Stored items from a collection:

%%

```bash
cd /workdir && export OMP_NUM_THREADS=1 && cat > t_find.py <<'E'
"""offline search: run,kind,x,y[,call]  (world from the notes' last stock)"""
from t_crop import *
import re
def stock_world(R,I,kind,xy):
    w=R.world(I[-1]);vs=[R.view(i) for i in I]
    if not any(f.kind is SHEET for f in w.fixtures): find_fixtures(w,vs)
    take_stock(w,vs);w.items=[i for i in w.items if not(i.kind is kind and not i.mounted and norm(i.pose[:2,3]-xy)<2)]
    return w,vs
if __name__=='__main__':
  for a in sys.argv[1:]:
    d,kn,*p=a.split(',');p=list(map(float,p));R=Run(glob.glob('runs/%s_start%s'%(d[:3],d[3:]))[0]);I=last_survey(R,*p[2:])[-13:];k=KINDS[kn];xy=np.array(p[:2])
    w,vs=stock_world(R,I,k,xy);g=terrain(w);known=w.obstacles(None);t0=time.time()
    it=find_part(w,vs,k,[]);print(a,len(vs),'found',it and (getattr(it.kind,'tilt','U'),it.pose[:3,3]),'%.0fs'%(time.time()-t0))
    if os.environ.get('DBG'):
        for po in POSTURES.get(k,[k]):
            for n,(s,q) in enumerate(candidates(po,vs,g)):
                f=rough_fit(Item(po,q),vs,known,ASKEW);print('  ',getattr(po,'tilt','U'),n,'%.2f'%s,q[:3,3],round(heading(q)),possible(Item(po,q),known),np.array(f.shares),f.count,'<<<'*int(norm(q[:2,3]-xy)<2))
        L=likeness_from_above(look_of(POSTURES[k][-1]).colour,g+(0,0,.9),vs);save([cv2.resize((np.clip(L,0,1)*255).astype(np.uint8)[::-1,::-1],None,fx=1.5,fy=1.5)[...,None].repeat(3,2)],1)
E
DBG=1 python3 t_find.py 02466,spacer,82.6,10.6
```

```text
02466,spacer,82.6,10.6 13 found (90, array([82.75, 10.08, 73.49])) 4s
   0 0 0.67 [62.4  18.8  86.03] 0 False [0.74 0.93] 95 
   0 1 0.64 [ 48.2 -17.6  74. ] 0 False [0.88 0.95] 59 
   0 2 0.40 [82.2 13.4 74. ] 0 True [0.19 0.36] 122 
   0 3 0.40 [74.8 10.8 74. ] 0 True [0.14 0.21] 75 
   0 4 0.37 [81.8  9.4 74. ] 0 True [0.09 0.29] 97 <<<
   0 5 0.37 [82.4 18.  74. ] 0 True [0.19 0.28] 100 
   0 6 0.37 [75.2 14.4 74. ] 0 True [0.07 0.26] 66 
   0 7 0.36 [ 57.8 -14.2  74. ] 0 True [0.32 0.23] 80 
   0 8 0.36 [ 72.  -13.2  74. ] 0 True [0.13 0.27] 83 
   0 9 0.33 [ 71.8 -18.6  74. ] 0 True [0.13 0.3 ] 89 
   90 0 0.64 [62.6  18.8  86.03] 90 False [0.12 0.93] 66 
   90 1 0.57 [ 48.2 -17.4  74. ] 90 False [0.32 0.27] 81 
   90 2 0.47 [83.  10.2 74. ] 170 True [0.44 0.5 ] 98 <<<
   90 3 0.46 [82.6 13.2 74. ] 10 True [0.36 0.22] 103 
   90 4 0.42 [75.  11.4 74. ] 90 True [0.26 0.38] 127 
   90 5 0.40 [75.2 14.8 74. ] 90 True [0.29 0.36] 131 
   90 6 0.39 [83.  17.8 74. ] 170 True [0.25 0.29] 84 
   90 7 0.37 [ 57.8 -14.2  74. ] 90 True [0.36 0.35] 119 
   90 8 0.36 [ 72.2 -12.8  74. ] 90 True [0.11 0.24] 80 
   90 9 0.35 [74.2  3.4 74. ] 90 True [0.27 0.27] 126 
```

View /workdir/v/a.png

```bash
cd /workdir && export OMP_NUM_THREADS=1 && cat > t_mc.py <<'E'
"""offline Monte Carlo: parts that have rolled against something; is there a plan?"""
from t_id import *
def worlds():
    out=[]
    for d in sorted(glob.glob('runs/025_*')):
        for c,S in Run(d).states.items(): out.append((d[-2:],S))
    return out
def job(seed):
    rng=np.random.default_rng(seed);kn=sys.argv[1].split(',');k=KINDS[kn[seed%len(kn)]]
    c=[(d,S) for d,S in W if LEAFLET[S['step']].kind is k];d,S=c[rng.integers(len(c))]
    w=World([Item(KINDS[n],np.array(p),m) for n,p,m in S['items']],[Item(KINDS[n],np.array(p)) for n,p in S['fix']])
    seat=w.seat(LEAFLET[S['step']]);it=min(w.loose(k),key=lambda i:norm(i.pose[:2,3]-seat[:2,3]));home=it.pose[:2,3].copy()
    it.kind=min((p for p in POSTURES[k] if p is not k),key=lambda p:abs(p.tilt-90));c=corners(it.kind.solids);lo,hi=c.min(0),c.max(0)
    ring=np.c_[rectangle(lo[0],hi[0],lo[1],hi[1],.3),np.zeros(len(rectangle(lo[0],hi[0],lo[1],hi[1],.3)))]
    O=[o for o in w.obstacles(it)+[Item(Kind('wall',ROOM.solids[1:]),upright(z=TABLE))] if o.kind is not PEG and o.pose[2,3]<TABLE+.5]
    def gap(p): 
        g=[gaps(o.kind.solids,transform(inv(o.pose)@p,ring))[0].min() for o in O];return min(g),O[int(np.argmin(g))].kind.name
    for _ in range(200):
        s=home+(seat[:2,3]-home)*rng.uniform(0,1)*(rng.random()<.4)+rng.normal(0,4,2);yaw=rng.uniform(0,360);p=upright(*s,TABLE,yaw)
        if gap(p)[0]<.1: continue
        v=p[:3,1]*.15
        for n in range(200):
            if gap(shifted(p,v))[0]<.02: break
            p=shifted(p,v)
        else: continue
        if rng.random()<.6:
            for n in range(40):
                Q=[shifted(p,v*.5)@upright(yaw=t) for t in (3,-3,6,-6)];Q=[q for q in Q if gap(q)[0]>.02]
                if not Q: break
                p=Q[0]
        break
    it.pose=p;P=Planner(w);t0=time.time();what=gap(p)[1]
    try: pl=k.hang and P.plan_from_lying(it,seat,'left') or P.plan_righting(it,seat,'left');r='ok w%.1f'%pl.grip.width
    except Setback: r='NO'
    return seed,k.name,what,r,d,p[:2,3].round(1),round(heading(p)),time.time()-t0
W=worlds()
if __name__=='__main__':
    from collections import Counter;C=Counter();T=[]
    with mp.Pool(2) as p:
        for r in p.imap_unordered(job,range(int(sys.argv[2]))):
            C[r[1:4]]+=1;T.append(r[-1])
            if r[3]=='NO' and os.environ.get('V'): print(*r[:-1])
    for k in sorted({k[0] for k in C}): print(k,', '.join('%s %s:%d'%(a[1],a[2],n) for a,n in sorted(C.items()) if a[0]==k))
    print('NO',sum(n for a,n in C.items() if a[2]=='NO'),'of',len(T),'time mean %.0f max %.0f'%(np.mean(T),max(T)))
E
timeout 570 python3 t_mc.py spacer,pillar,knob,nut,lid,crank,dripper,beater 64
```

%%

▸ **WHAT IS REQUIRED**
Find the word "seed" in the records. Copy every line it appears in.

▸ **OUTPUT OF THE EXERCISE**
def job(seed):
    rng=np.random.default_rng(seed);kn=sys.argv[1].split(',');k=KINDS[kn[seed%len(kn)]]
    return seed,k.name,what,r,d,p[:2,3].round(1),round(heading(p)),time.time()-t0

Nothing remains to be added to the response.